The transition between quarters is typically a propitious period, however, if selling activity continues, there will be growing concern that the market has hit the wall.

It is going to be an interesting week of trading...or so we think.

Last week the S&P 500 experienced only its third weekly decline in the last 11 weeks. It was a 2.2% drop that came in the midst of some weaker-than-expected economic data, an entirely expected FOMC decision, and some surprising revelations about Iran's nuclear capabilities. It was the largest weekly decline since a 2.45% decline for the week ended July 3.

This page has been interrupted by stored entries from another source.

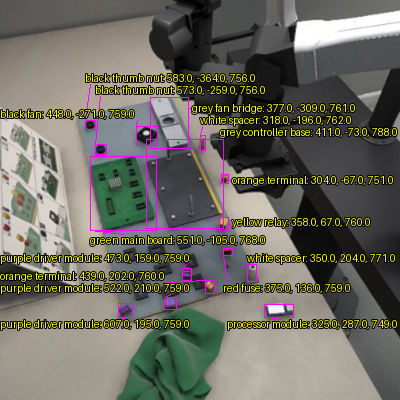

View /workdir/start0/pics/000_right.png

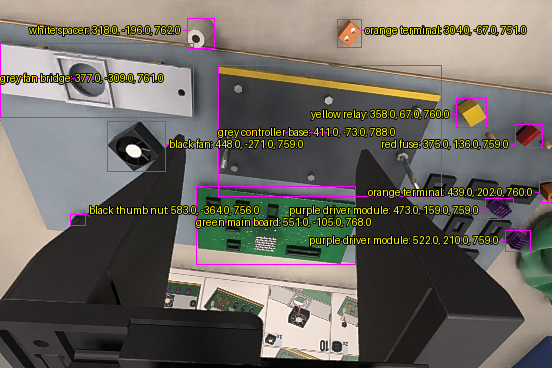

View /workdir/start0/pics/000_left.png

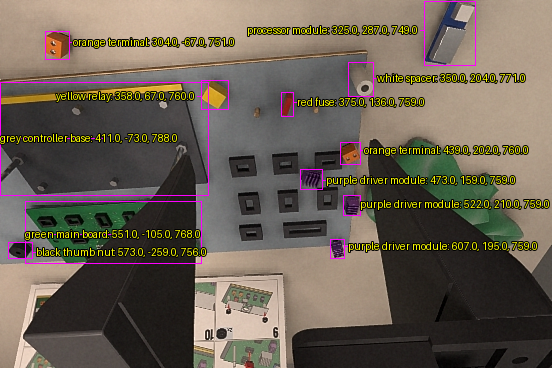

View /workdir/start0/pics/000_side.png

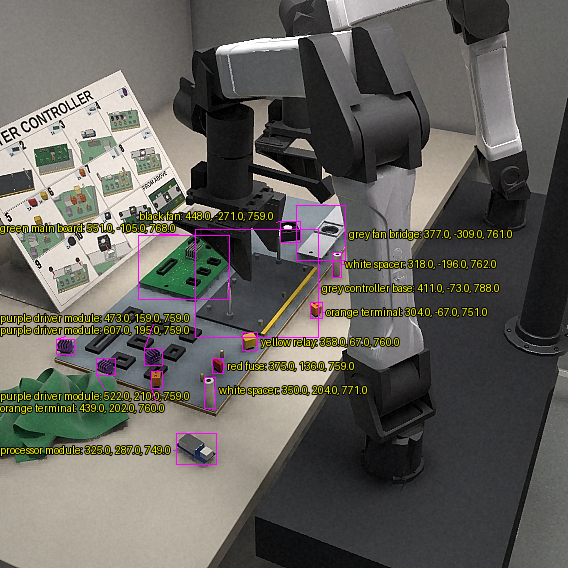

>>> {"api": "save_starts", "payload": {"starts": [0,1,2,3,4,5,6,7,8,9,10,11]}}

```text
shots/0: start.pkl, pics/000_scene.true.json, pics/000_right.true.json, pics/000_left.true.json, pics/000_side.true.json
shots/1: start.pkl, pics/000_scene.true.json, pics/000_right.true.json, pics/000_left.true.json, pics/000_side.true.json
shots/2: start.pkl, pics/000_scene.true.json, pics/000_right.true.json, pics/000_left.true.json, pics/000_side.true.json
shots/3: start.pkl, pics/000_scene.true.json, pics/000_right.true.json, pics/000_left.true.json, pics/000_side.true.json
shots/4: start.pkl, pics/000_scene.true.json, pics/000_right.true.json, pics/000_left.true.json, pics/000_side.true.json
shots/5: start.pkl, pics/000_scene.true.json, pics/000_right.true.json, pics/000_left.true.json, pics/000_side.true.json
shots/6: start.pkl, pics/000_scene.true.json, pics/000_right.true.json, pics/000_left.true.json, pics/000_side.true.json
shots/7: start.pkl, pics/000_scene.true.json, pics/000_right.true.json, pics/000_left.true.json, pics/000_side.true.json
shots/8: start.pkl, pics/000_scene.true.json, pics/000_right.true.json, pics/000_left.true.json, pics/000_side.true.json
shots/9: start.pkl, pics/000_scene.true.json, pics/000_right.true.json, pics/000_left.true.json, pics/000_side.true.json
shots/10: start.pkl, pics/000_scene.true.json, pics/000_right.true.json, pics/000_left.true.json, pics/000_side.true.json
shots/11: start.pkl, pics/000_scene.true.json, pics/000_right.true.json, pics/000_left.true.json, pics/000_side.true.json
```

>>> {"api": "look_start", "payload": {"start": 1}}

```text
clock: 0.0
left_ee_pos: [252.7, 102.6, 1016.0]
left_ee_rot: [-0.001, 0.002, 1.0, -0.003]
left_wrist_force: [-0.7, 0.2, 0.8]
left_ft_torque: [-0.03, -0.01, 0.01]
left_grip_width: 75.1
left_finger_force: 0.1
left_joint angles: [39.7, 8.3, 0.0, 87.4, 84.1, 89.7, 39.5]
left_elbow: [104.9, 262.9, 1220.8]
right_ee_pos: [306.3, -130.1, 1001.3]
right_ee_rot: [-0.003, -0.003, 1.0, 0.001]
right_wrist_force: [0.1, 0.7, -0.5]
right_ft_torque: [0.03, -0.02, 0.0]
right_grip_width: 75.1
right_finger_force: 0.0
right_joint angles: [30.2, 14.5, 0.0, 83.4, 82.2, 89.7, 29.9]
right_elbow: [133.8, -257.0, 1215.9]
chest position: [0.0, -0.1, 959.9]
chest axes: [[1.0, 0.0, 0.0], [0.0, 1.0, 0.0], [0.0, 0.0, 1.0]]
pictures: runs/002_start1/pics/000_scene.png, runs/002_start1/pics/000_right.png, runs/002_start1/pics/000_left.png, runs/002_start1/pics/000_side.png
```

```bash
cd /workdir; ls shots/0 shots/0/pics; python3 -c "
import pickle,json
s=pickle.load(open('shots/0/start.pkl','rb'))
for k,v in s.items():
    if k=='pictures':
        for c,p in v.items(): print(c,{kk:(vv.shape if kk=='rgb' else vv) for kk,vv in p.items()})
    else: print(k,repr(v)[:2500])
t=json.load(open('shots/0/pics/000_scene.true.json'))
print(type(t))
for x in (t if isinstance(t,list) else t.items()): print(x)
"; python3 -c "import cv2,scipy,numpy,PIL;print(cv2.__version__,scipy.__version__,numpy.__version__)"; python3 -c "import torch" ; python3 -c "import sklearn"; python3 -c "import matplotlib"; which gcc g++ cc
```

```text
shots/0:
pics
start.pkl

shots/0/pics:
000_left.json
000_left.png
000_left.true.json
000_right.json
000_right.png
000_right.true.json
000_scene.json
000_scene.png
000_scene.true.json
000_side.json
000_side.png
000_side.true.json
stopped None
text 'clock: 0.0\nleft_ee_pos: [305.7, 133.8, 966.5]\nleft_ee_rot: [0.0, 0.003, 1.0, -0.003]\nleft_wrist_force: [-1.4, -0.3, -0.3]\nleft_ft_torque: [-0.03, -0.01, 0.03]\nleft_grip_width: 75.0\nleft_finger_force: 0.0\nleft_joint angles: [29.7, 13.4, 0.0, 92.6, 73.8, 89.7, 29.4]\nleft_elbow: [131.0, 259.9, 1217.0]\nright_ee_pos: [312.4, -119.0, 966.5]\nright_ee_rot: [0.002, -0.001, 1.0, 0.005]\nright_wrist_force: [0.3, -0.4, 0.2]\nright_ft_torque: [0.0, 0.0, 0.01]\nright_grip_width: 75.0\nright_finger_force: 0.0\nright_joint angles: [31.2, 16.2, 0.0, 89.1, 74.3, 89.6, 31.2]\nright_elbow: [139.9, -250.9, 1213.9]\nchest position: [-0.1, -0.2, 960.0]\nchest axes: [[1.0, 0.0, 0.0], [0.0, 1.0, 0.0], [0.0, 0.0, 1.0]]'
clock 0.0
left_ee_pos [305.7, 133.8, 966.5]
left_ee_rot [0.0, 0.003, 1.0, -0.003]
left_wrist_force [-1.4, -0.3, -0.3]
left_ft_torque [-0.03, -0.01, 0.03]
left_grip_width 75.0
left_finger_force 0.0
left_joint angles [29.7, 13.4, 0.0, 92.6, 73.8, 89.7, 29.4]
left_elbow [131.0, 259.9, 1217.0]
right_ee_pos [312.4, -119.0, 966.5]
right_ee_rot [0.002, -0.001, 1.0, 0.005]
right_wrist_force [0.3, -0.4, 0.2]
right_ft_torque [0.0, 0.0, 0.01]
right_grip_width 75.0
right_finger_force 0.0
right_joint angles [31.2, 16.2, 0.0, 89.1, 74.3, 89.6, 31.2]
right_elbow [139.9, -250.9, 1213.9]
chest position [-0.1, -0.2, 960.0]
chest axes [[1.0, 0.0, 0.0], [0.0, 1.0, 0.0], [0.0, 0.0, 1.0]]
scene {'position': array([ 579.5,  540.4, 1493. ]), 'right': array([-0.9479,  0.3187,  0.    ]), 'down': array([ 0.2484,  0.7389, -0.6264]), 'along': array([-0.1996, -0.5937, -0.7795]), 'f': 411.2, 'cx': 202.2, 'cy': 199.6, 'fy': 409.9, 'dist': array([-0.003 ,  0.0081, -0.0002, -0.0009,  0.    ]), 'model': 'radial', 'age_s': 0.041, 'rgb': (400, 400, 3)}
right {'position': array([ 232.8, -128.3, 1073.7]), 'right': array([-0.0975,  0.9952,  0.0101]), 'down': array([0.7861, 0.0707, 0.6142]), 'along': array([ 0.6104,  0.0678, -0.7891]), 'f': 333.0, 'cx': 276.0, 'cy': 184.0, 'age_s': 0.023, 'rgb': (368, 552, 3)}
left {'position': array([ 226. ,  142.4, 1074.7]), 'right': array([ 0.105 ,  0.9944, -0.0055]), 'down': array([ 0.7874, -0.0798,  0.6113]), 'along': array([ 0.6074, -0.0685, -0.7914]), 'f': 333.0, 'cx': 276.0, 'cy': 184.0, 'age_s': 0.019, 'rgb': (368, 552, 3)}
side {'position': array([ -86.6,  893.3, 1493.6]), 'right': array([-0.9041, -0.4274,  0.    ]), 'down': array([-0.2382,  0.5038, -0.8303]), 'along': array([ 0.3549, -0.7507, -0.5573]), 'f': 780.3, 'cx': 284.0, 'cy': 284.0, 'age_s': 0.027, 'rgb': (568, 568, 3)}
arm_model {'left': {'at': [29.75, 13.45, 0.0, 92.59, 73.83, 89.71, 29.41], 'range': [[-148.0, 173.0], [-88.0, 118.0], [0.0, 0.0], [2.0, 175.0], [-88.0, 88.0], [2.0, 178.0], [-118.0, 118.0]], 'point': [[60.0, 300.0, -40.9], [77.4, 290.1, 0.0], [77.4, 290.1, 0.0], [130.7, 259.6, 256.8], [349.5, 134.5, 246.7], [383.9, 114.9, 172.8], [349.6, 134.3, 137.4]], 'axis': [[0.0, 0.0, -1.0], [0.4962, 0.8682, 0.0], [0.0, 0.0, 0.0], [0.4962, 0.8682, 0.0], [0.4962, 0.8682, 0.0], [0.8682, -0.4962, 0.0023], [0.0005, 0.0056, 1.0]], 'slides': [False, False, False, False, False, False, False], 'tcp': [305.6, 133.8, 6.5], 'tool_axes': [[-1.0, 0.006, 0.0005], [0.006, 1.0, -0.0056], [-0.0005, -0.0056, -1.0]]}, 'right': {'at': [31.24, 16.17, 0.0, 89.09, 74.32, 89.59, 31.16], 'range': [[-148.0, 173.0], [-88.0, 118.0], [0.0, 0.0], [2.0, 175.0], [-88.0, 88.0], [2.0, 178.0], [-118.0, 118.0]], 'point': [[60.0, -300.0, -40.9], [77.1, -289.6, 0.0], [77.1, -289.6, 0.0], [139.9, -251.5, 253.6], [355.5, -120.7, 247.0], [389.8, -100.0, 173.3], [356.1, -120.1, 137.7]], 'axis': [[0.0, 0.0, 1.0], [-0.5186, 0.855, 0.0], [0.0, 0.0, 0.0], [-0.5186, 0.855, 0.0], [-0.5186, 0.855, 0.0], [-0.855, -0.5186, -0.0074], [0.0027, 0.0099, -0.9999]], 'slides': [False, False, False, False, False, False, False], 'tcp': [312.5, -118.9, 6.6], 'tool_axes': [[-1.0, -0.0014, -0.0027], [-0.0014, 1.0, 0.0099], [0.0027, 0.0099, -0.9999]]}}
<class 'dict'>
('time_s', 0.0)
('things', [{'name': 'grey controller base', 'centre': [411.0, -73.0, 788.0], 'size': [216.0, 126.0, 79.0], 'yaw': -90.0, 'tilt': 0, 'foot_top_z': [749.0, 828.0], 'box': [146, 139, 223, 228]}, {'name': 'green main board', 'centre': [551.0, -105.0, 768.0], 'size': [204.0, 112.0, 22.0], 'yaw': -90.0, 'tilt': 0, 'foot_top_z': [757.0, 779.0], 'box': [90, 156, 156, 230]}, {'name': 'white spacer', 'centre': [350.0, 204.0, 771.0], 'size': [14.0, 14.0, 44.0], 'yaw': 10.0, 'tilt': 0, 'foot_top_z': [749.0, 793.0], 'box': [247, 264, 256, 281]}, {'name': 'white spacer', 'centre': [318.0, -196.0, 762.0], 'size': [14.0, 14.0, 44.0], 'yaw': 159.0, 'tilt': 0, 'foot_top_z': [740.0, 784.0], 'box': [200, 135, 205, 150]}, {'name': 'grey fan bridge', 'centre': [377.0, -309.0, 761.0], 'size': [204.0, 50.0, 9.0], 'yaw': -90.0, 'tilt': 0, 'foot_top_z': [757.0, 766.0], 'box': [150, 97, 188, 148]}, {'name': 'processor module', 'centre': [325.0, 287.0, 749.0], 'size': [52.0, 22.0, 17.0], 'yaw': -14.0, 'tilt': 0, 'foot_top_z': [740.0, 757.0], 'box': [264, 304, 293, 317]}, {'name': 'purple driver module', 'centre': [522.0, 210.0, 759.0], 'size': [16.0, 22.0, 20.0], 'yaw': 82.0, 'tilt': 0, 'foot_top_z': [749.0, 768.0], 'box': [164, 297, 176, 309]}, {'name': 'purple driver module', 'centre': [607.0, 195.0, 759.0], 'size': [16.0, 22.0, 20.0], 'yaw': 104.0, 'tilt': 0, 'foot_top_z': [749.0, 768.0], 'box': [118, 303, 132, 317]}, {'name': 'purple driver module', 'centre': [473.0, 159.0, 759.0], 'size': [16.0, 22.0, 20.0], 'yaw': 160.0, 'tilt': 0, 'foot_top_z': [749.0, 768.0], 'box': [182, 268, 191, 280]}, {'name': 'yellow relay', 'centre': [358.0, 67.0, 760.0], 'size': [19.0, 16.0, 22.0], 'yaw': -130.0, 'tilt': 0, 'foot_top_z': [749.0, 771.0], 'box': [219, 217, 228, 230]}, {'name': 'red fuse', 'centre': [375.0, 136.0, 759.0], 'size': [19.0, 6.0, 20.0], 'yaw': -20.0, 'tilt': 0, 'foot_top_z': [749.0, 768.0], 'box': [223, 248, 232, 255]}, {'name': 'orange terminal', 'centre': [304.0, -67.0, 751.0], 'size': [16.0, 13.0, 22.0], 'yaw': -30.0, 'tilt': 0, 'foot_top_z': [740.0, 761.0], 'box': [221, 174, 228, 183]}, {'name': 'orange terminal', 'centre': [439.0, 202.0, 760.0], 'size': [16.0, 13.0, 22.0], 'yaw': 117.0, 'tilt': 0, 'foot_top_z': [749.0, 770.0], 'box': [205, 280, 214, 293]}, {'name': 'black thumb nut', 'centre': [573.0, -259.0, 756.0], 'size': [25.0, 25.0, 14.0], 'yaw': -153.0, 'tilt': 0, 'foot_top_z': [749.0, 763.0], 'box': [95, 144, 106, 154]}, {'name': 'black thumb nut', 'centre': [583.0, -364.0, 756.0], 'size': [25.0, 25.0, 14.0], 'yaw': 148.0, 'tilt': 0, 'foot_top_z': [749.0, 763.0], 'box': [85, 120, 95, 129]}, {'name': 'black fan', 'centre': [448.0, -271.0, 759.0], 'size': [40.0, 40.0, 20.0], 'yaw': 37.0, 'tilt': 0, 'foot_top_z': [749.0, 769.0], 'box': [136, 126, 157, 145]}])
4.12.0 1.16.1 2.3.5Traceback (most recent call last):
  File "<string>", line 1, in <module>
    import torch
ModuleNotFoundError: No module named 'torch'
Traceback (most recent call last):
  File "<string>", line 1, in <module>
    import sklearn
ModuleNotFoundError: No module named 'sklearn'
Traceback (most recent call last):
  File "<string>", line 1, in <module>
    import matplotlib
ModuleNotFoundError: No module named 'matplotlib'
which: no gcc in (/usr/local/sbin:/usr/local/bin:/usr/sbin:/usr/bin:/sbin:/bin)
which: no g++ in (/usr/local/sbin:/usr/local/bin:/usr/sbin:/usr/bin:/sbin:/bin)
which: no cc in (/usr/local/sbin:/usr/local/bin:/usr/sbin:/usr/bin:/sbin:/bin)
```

Of course, I would be remiss if I did not add that the S&P 500 was up 2.45% and 2.59%, respectively, in the preceding two weeks, so it can't be regarded at this point as anything more than a normal occurrence of profit taking.

It is that last thought that makes us think it will be an interesting week.

We'll see both the end of a quarter and the start of a new one, two typically propitious periods in an upward trending market. Should the selling activity continue, there will be growing concerns that the market has hit the wall and could perhaps be subject to a more meaningful pullback.

Sentiment readings, however, still aren't at extreme levels on either the bullish or bearish sides of the aisle. That suggests further consolidation from here could be driven more by a time parameter than a price parameter (i.e. there is potential for a primarily lateral move).

Seasonal activity (end of quarter; "sell Rosh Hashanah, buy Yom Kippur") is likely playing some part in the early bias, although the basis for the move looks to be additional M&A activity that is feeding the sense that life in the financial economy is getting back to normal, even if the real economy continues to lag behind in that pursuit.

The two deals of note today include Abbott Labs (ABT) buying the pharmaceutical arm of Belgian conglomerate Solvay for nearly $7 billion in cash and Xerox (XRX) acquiring Affiliated Computer Services (XRX) in a $6.4 billion cash and stock deal.

Notably, the price Xerox is paying translates to a 34% premium for ACS shareholders based on Friday's closing prices.

Acquisition premiums have been inconsistent the last several weeks, yet recently they have been quite robust, which is a point that hasn't gotten lost on the speculative crowd. Fittingly, we are starting to hear rumors of possible M&A deals pick up along with the premiums being paid.

The prospect of further M&A activity should be a supportive factor for the market in the near-term.

Separately, the economic calendar should hold some trading sway this week. There are a number of influential releases on the docket, the most important of which is the September employment report that comes out before the open on Friday.